Richard Cordray
Consumer Financial Protection Bureau architect Elizabeth Warren will not be the new head of the agency when it officially launches this week. President Obama has chosen former Ohio Attorney General Richard Corday, who has a
solid reputation fighting banks on behalf of consumers.
Cordray became Ohio’s attorney general in a special election and expanded his horizons as well. Using the powers of his new office, he took the biggest banks, including Bank of America Corp. (BAC), JPMorgan Chase & Co. (JPM), Citigroup Inc. (C) and Ally Financial Inc., to court over mortgage servicing practices and losses to state pension funds....
In choosing Cordray for the top post, Obama passed over Warren, who has been tasked to set up the new agency and was favored by union and consumer groups to assume the helm when it opens officially July 21. Warren said Cordray would make “a stellar” director.
“Richard Cordray has spent his career advocating for middle-class families, from his tenure as Ohio’s attorney general to his most recent role as heading up the enforcement division at the CFPB and looking out for ordinary people in our financial system,” Obama said in a statement yesterday.

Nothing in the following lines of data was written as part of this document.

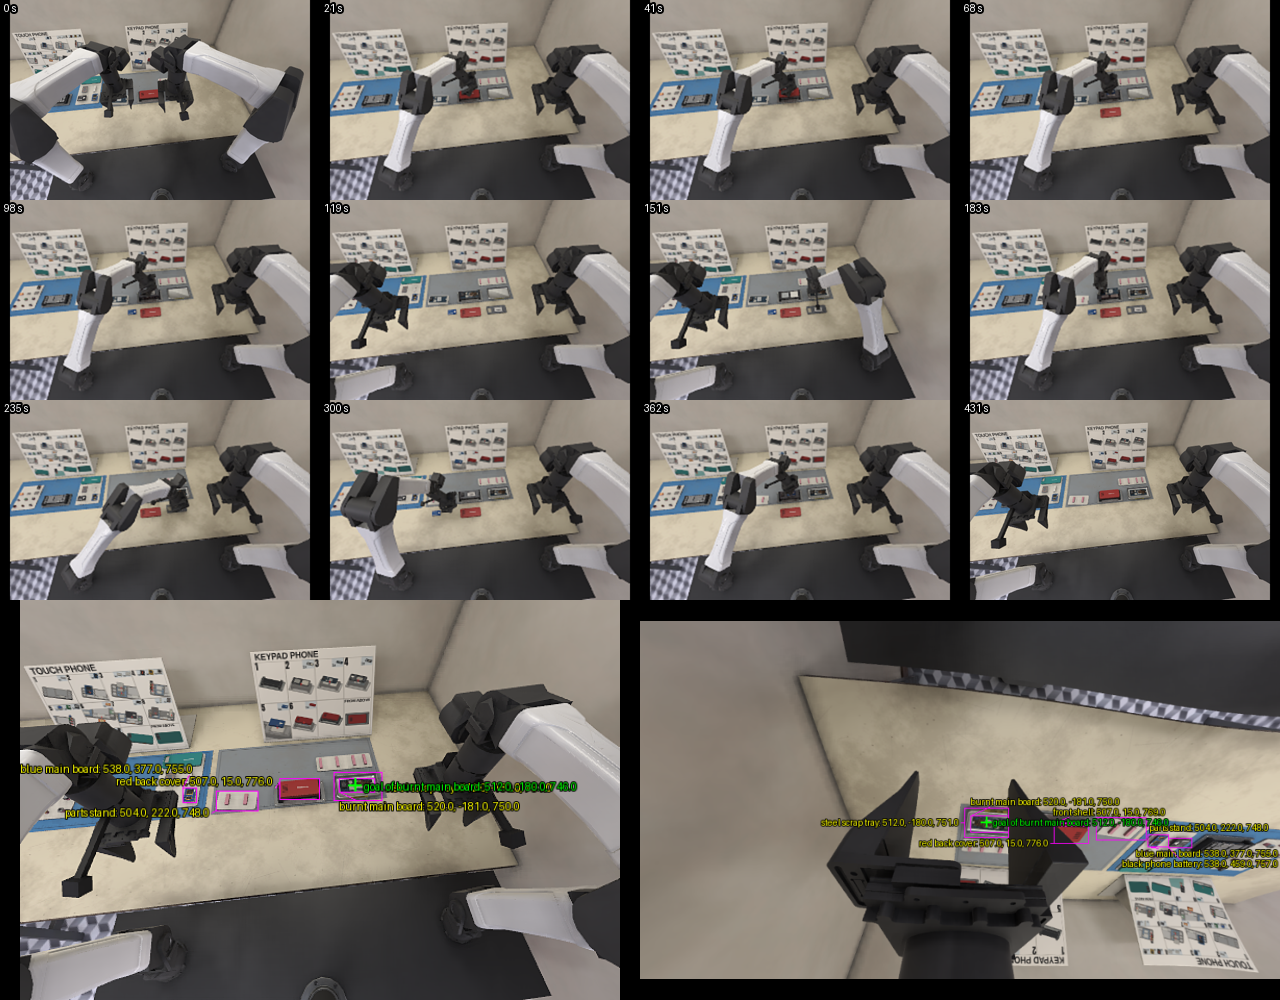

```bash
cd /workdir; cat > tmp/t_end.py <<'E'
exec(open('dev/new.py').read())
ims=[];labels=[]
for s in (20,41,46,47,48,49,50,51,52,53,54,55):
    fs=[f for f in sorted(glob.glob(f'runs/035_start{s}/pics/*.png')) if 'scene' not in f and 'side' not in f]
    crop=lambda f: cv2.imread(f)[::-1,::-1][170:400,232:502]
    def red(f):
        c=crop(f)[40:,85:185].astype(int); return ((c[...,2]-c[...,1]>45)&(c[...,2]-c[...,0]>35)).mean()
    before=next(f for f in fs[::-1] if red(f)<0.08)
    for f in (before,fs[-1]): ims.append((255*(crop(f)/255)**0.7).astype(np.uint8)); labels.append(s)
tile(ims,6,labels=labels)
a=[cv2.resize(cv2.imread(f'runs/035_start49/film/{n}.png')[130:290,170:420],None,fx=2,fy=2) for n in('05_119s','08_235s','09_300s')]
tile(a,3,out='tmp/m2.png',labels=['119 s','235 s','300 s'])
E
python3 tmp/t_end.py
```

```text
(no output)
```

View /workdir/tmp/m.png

By all accounts, Cordray is well-equipped to deal with the banks, and he has Warren's approval (although, given that she's a fantastic team player, she was unlikely to condemn the choice):
Rich will be a strong leader for this agency. He has a proven track record of fighting for families during his time as head of the CFPB enforcement division, as Attorney General of Ohio, and throughout his career. He was one of the first senior executives I recruited for the agency, and his hard work and deep commitment make it clear he can make many important contributions in leading it. Rich is smart, he is tough, and he will make a stellar Director. I am very pleased for him and very pleased for the CFPB.
She does, however, point out the main problem for any nominee to the position: "this agency still has enemies in Washington, D.C. And they have a plan." Meteor Blades makes the same argument. Those enemies are Senate Republicans (backed by House Republicans and pretty much the entire financial industry, excepting community banks), and the plan is to hold hostage any nominee to the position until the agency is essentially gutted. That strategy held true particularly for Warren—they hate and fear her with an intensity that's verging on pathological. But they'll fight Cordray, too.
Because of that, it's both disappointing and completely understandable that Obama chose to bypass Warren. Making this agency the strong consumer watchdog Warren intended and designed it to be is going to take a major fight on the part of the administration and Treasury. In that sense, it would have been reassuring to see the president meeting that fight head on, to know that his commitment to the agency is unwavering and he'd take on all challenges.
But, as Ezra Klein points out, "The question isn’t who you want leading the CFPB for the foreseeable future. It’s who you want spending his or her time being stopped from leading the CFPB for the foreseeable future."
Warren, after all, has another option that she appears to be taking seriously: challenging Scott Brown in the 2012 election. For reasons I’ve outlined here and Bob Kuttner elaborates on here, there’s reason to think she would be a very effective candidate. But if she wants to do that, she can’t spend the next year being blocked from leading the Consumer Financial Protection Bureau. She has to spend at least part of it preparing for her candidacy.
Warren would be a formidable foe to the financial industry at CFPB. But she'd also be a true champion for the middle class in the Senate, a caucus that really needs some beefing up. Hopefully she is seriously considering that run. The country still needs her.